C’est un véritable séisme politique qui secoue la Côte d’Ivoire. Tidjane Thiam, président du Parti démocratique de Côte d’Ivoire – Rassemblement démocratique africain (PDCI-RDA), vient d’être radié de la liste électorale par la justice ivoirienne. En cause : la perte de sa nationalité ivoirienne, automatiquement survenue selon les autorités judiciaires, lorsqu’il a acquis la nationalité française en 1987.
Une décision qui, à six mois du scrutin présidentiel prévu le 25 octobre, sonne comme un coup de massue pour l’opposition et ravive les inquiétudes sur l’état du jeu démocratique dans le pays. Pour Afrik.com, ce verdict relance les accusations de « verrouillage électoral » et contribue à « cristalliser les tensions autour du processus démocratique ivoirien ».

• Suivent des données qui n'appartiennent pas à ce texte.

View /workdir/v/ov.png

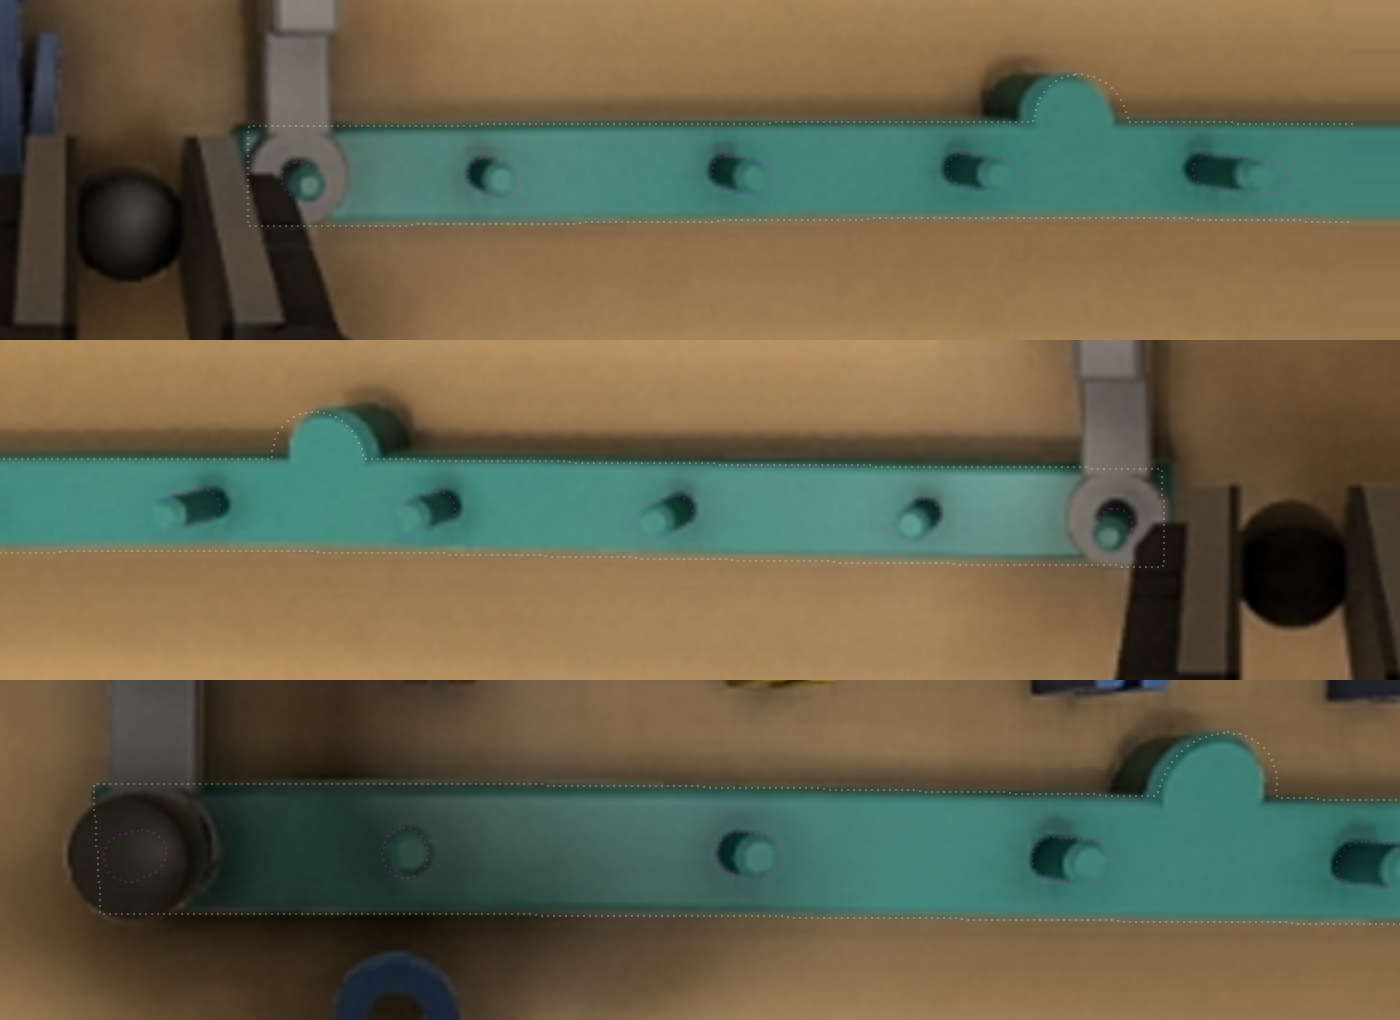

À Abidjan, le site Presse Côte d’Ivoire parle d’un « rebondissement majeur » dans un contexte politique déjà sous tension. Depuis son retour au pays en 2023, la figure de Tidjane Thiam incarnait pour beaucoup l’espoir d’une alternance face au pouvoir en place. Sa disqualification est perçue comme un bouleversement du paysage politique ivoirien.
Et ce n’est pas un cas isolé. L’ancien président Laurent Gbagbo, ainsi que Charles Blé Goudé et Guillaume Soro, ont eux aussi été déclarés inéligibles suite à des condamnations judiciaires. Une série d’exclusions qui jette une ombre sur la crédibilité du scrutin. « Cette cascade d’évictions pourrait porter atteinte à l’équilibre démocratique du pays », s’inquiète Le Point Sur, évoquant un processus électoral vidé de toute véritable pluralité.
Dans une réaction ferme, Tidjane Thiam a dénoncé mardi soir une « manœuvre politique » visant à l’écarter de la présidentielle. Il pointe du doigt des militants du parti au pouvoir, accusés d’avoir orchestré la procédure judiciaire, avec le soutien de juristes favorables au régime. « L’environnement est entièrement contrôlé », déplore-t-il.
Malgré cette mise à l’écart, l’ex-banquier d’affaires ne semble pas prêt à jeter l’éponge. « Je suis déterminé à me battre pour que les Ivoiriens puissent choisir librement leur prochain président », a-t-il déclaré à L’Infodrome, appelant la communauté internationale à se mobiliser.
Le cœur du litige réside dans l’interprétation de l’article 48 du code de la nationalité ivoirienne : celui-ci stipule que toute acquisition volontaire d’une autre nationalité entraîne la perte de la nationalité ivoirienne – sauf pour les binationaux de naissance. Né en Côte d’Ivoire, Thiam avait obtenu la nationalité française en 1987, avant d’y renoncer en mars dernier pour pouvoir se présenter. Ses avocats soutiennent qu’il était français de naissance par filiation paternelle, ce qui le placerait dans l’exception prévue par la loi. Une argumentation rejetée par la justice.
Dans la presse régionale, la décision fait grand bruit. « Le ciel tombe sur la tête de Tidjane Thiam ! », s’exclame WakatSéra au Burkina Faso. Le journal Le Pays va plus loin, estimant que « les carottes sont cuites » pour le patron du PDCI, tout en appelant le parti à « sortir un plan B » pour éviter une présidentielle sans véritable opposition.
À Conakry, Ledjely s’interroge : « Va-t-on vers un remake de la crise de 2010 ? » Le média guinéen n’hésite pas à évoquer un retour du spectre de l’« ivoirité », ce concept controversé jadis utilisé pour contester la candidature d’Alassane Ouattara. Une ironie amère, selon Ledjely, puisque le PDCI, qui avait promu cette notion dans les années 1990, en fait aujourd’hui les frais.
Pour de nombreux observateurs, la disqualification en série des ténors de l’opposition – Gbagbo, Blé Goudé, Soro, et désormais Thiam – laisse présager un scrutin verrouillé, voire vidé de son essence démocratique. Si la justice ivoirienne assure agir dans le strict respect de la loi, les critiques fusent, évoquant un usage politique de l’appareil judiciaire au service du maintien au pouvoir.
Reste à savoir si cette décision fragilisera davantage la légitimité du processus électoral ou renforcera la détermination des partisans de l’alternance à faire entendre leur voix. Une chose est sûre : la présidentielle de 2025 s’annonce plus tendue que jamais.